The story: “Mile 81,” collected in The Bazaar of Bad Dreams. First published in 2011. (Incomplete) Wikipedia entry here.

Spoiler-filled synopsis: A bizarre, mostly-immobile alien creature, crudely camouflaged as a run-down vehicle, appears at an abandoned highway rest stop, where it waits for Good Samaritans to approach and then eats them. After a sequence of hapless people are killed, a trio of kids drives the creature off by burning it with a magnifying glass.

Photo © Bangor Daily News.

Photo © Bangor Daily News.

My thoughts: I’m tempted to say that “Mile 81” is a quintessential Stephen King story. It’s not one of King’s best stories, but it pulls in so many of his favorite themes that it reads pleasantly like a grab-bag of Stephen King tropes. In an introduction to the story, King describes it as one of his favorites, and I think I can see why.

So let’s walk through the major Stephen King themes that make appearances in “Mile 81.” First up is boyhood nostalgia. The closest person to a main protagonist in this story is a 10-year-old boy named Pete, who has one foot in the innocence of childhood and the other in the scary, exciting world of Growing Up. The entire first third of the story simply follows Pete as he makes his way to and then explores the abandoned Mile 81 rest stop. It is Pete who will ultimately use his Kid Ingenuity to figure out how to drive off the monster lurking at the rest stop.

Many horror and fantasy stories are coming-of-age tales, and a good number of the genre’s great writers specifically use preteen boyhood as the framework for their horror: several that spring immediately to mind include Ray Bradbury’s Something Wicked This Way Comes, Dan Simmons’ Summer of Night, Neil Gaiman’s The Ocean at the End of the Lane, Peter Straub’s Shadowland, and King’s own It. I won’t delve into the (fascinating!) intricacies of this sub-genre now, but a common feature in such stories is that the “magical worldview” of childhood lets kids triumph over supernatural evil, while grown-ups (who set aside their belief in the magical and supernatural upon Coming of Age) are often helpless against it. That’s certainly the case in “Mile 81;” Pete (and two other small children who join him for the story’s conclusion) accept at face value that they’re dealing with an evil man-eating alien monster and act decisively; every single adult who appears in the story falls victim to it because they simply don’t/can’t recognize or believe what they’re dealing with.
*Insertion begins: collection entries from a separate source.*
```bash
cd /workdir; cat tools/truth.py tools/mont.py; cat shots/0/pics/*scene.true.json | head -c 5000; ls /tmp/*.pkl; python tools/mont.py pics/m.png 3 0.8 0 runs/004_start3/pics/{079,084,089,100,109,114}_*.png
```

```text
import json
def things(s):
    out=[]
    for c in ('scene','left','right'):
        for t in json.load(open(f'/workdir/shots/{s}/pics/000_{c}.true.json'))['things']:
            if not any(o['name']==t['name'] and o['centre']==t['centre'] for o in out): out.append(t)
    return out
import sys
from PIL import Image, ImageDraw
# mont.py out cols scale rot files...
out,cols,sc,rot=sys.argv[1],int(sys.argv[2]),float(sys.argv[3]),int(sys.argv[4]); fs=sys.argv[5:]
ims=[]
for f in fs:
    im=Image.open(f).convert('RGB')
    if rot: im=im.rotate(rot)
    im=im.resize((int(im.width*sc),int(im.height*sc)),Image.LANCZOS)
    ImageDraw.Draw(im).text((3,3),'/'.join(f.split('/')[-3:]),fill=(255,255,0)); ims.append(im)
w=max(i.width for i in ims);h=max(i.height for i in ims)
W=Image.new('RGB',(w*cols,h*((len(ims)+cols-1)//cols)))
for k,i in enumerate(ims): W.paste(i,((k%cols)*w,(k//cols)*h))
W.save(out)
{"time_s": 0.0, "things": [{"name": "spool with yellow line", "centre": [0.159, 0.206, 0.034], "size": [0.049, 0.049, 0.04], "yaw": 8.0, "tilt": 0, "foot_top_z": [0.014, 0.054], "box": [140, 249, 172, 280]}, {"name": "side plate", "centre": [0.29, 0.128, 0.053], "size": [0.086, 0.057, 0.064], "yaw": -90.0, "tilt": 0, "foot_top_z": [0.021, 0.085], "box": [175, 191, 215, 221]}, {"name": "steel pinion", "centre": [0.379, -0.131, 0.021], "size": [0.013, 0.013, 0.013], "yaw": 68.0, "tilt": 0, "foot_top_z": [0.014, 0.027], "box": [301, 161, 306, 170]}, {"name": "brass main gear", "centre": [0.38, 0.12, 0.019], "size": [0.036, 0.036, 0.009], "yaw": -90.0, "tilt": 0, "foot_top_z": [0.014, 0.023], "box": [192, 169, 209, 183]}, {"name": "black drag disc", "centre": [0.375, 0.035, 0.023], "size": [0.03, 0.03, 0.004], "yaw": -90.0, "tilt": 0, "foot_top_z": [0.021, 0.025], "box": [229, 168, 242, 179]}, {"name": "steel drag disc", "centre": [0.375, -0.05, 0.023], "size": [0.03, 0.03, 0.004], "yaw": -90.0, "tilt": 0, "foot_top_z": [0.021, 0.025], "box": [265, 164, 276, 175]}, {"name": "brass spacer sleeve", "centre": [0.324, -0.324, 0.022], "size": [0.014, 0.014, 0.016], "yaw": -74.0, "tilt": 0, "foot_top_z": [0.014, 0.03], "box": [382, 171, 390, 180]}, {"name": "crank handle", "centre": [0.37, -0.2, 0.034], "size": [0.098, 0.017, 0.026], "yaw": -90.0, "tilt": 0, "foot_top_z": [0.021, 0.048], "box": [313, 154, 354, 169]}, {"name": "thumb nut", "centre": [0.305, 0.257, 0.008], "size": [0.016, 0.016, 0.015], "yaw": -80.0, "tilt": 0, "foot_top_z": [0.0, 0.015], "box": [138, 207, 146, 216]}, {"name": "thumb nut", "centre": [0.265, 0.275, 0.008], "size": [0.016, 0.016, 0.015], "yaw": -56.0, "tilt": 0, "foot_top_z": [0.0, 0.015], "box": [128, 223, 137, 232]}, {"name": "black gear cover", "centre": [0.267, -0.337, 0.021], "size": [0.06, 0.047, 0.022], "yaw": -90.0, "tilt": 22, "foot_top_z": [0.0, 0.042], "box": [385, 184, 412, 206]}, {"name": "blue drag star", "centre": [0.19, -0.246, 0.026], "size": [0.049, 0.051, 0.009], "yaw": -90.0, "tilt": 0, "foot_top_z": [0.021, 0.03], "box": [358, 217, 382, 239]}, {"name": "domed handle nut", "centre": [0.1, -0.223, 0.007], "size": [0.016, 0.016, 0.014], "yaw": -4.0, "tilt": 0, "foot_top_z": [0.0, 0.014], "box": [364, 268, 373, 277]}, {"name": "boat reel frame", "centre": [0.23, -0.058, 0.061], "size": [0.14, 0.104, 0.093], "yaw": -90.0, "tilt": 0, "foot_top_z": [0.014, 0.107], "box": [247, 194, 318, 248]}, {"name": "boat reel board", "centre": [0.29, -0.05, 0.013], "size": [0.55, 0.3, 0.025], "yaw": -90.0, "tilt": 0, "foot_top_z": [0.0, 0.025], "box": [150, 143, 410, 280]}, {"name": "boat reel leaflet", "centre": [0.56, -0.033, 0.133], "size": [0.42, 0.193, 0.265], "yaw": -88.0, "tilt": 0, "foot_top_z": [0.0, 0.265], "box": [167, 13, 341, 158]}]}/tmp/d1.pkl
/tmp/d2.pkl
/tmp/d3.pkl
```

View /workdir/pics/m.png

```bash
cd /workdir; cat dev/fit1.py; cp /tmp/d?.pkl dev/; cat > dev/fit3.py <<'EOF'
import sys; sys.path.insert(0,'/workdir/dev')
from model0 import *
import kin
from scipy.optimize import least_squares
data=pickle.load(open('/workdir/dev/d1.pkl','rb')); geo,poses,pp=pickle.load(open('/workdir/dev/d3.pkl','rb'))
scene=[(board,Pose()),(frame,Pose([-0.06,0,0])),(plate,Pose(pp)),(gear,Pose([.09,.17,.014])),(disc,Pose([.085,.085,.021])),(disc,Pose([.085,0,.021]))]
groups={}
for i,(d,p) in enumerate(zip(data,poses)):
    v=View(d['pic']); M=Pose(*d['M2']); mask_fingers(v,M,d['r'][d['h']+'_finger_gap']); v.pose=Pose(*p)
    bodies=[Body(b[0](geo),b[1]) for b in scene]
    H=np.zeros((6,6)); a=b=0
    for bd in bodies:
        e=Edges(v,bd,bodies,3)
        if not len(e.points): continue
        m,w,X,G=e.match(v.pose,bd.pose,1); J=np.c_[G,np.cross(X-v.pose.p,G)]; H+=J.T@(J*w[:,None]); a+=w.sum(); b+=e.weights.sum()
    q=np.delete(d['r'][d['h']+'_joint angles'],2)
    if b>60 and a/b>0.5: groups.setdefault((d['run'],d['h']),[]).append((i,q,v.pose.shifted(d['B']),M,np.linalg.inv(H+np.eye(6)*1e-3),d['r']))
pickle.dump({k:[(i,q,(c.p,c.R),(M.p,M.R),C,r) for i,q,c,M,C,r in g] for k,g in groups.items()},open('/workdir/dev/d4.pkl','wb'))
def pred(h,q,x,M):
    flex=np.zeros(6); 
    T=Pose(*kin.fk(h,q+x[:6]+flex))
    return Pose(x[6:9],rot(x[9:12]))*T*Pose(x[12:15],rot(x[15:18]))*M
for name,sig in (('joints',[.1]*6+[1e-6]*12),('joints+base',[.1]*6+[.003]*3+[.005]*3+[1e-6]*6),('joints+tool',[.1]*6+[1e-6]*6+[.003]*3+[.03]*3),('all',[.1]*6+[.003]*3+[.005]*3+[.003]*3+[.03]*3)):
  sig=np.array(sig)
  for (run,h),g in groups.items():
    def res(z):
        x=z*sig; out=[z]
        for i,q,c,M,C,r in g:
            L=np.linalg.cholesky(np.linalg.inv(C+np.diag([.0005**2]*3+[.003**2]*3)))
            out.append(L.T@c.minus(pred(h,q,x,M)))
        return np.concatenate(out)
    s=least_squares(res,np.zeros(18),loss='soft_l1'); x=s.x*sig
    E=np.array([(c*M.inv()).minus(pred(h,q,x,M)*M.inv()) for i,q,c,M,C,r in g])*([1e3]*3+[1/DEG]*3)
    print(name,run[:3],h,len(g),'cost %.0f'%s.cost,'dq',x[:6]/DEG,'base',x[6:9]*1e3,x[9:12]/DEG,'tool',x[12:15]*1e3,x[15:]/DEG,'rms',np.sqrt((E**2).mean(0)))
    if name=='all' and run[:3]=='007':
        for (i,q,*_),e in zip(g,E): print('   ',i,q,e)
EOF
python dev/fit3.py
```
The next recognizable Stephen King staple here is the random and unexplained manifestation of evil, in a form that is uncomfortably both terrifying (a shapeshifting horror!) and ridiculous (…that looks like an old car and eats people!). Many of King’s best stories exhibit a worldview in which Bad Stuff happens to Good People for no discernable reason or grand purpose. King also likes exploit the awkwardness we feel when confronted by an Evil Thing that is both legitimately scary and slightly goofy at the same time. Shape-changing alien blobs and killer cars fall squarely into that tortured category.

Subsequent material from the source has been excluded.